Baca berita tanpa iklan. Gabung Kompas.com+

Jokowi Teken UU PPP, Atur Pembuatan UU lewat Metode "Omnibus Law"

Kompas.com - 20/06/2022, 13:56 WIB
Dian Erika Nugraheny,
Sabrina Asril

Tim Redaksi

JAKARTA, KOMPAS.com - Presiden Joko Widodo meneken Undang-Undang (UU) Nomor 13 Tahun 2022 tentang Perubahan Kedua atas Undang-Undang Nomor 12 Tahun 2011 tentang Pembentukan Peraturan Perundang-undangan pada 16 Juni 2022.

Dilansir dari salinan UU Nomor 13 yang diunggah di laman resmi Sekretariat Presiden, Senin (20/6/2022), diatur soal pembentukan UU dengan metode omnibus law.

Aturan itu tercantum pada Pasal 42 A, yang berbunyi,"Penggunaan metode omnibus law dalam penyusunan suatu rancangan peraturan perundang-undangan harus dapat ditetapkan dalam dokumen perencanaan".

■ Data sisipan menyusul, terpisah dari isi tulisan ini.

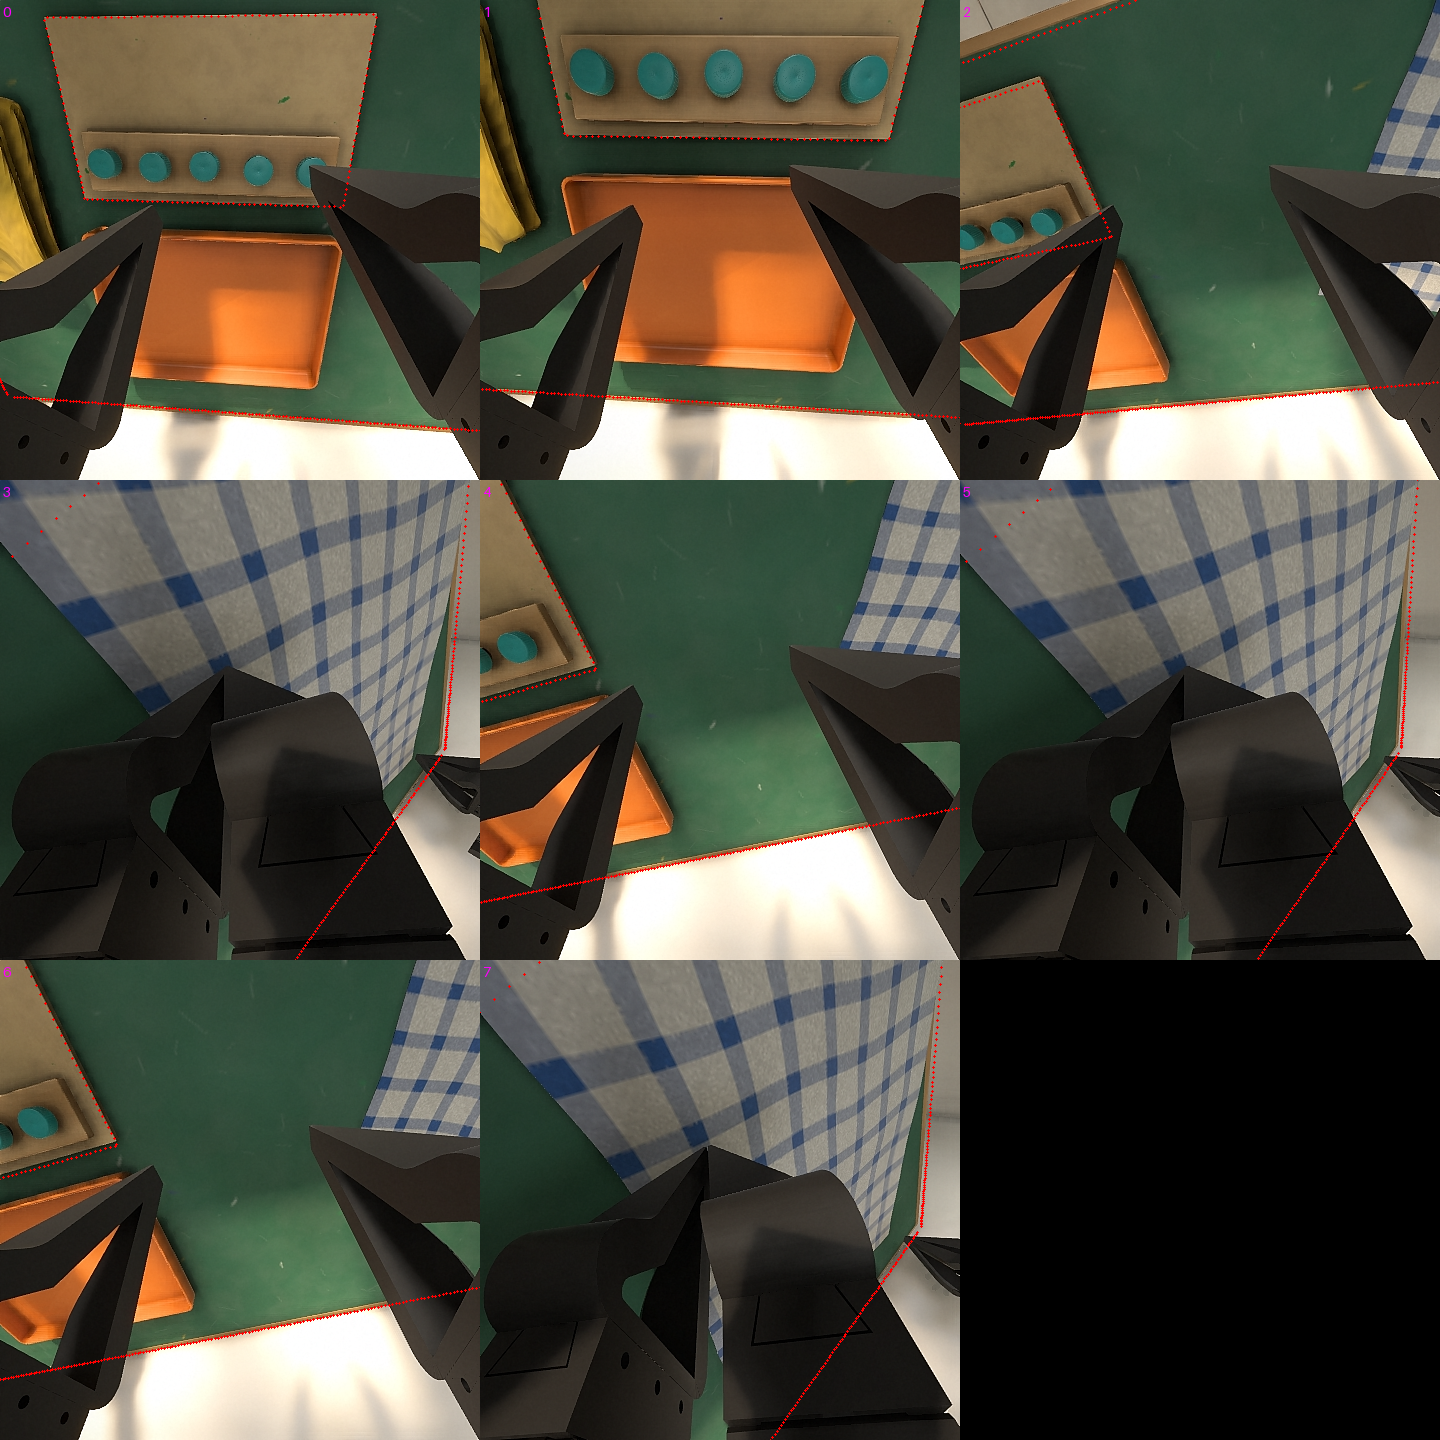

Baca juga: Tolak Revisi UU PPP, Partai Buruh Janji Bakal Ajukan Gugatan ke MK dan Demo Besar-besaran

Kemudian, UU ini juga mengatur teknis pengesahan Rancangan Undang-Undang (RUU) sudah disetujui oleh Dewan Perwakilan Rakyat (DPR) dan presiden.

Aturan ini tercantum pada Pasal 72 ayat (1) yang berbunyi "Rancangan undang-undang yang telah disetujui bersama oleh DPR dan Presiden disampaikan oleh pimpinan DPR kepada presiden untuk disahkan menjadi undang-undang,".

Kemudian pada Pasal 73 dijelaskan tentang bolehnya merevisi UU yang sudah disepakati dalam rapat DPR.

Baca juga: DPR Sahkan Revisi UU PPP, Atur Metode Omnibus Law

Bunyi pasal yang dimaksud yakni, "Dalam hal rancangan undang-undang yang telah disampaikan oleh pimpinan DPR kepada presiden sebagaimana dimaksud dalam pasal 72 masih ditemukan kesalahan teknis penulisan, kementerian yang menyelenggarakan urusan pemerintahan di bidang kesekretariatan negara bersama dengan kementerian yang membahas rancangan undang-undang tersebut melakukan perbaikan dengan melibatkan pimpinan alat kelengkapan DPR yang membahas rancangan undang-undang tersebut".

Kritik RUU PPP

Diberitakan sebelumnya, Direktur Advokasi dan Jaringan Pusat Studi Hukum dan Kebijakan Indonesia (PSHK) Fajri Nursyamsi mendesak pemerintah tak menjadikan revisi Undang-Undang Pembentukan Peraturan Perundang-undagan (RUU PPP) sebagai alat untuk melegitimasi UU Cipta Kerja.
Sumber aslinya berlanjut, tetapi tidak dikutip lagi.